Ficool

Chapter 5 - Chapter Five – The Things That Would Not Bleed

Year 401 – Duskrend Wildlands

Three Months Later

Takaya had learned how to breathe quietly.

It took him two weeks to figure out which kinds of moss you could drink from. Another week to learn how to wrap bark for insulation. Three full days of vomiting to realize you should never eat red-spined fruit — no matter how sweet it smells.

Now, in the fourth month of his exile, he knew how to track.

How to mask his scent.

How to sleep with one ear open.

How to kill.

Not well. Not fast. But enough.

Solthar still hung at his side, quiet and patient. He'd learned that the blade didn't like being drawn without purpose. You didn't wield Solthar — you warned it.

And when you needed it, it moved faster than thought.

But even that had limits.

He learned that today.

The canyon was silent.

Not the kind of silence that made you feel alone — the kind that made you feel watched. Like the stone itself was waiting for you to speak so it could learn your voice.
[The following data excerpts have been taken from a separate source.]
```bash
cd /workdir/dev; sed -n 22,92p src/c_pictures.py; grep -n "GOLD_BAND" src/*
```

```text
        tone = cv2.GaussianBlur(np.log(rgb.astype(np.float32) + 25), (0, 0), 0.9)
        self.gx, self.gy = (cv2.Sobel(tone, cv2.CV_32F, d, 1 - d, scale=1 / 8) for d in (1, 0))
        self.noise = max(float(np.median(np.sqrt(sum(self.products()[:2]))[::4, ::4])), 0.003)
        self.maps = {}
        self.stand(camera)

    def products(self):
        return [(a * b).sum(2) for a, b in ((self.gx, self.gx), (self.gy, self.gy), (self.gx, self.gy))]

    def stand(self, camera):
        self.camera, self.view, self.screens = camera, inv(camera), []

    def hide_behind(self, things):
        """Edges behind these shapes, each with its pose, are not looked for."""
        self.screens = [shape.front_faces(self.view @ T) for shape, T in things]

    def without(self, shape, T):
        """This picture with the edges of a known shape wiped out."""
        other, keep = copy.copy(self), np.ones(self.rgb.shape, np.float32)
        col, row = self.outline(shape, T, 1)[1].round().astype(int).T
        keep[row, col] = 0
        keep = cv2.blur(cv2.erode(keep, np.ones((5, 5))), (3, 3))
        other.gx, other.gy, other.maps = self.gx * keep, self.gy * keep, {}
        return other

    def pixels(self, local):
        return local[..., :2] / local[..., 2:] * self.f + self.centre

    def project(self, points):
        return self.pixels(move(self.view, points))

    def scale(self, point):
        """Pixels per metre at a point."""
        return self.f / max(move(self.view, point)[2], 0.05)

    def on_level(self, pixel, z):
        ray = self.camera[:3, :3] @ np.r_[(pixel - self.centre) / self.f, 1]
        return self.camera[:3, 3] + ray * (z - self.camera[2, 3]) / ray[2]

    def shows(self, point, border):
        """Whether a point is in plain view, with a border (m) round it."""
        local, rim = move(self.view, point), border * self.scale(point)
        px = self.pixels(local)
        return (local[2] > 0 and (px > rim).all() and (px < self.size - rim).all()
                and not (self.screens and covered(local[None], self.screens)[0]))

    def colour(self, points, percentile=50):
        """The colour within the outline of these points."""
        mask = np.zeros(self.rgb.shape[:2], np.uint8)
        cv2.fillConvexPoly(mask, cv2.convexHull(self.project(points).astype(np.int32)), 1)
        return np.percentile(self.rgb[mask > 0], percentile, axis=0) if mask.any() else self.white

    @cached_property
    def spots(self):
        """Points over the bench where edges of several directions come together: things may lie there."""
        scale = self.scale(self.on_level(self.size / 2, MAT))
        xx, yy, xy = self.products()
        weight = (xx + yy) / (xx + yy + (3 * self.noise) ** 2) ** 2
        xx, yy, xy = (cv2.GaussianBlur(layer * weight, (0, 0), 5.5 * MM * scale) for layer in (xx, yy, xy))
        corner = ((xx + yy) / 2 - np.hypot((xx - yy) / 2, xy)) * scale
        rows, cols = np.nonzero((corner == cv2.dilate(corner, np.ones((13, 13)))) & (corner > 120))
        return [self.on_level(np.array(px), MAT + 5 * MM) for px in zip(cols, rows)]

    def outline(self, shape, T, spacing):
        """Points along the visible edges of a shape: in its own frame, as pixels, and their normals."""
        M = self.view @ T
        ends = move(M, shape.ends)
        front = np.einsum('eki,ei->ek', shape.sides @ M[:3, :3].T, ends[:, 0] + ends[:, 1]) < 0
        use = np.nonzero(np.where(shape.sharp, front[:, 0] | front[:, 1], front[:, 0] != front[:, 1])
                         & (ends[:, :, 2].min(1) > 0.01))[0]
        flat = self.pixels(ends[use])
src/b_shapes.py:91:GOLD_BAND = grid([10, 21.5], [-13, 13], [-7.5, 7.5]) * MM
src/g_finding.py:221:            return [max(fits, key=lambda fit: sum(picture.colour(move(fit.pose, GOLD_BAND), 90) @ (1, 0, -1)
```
Takaya crouched behind a jagged outcrop, breath held, eyes fixed on the figure across the ravine.

It wasn't a beast.

It wasn't a man.

It was… something between.

Tall. Wrapped in iron wire and black hide, its limbs too long, its head obscured by a rusted helm etched with slashes like tally marks. Its skin — if it was skin — pulsed faintly with heat. Not glowing. Not alive.

Just… waiting.

He'd seen it kill two nights ago.

From the cliff above, he watched it cleave through three dusk elk like wheat. The strikes weren't fast. Just absolute. Deliberate. He hadn't planned to fight it.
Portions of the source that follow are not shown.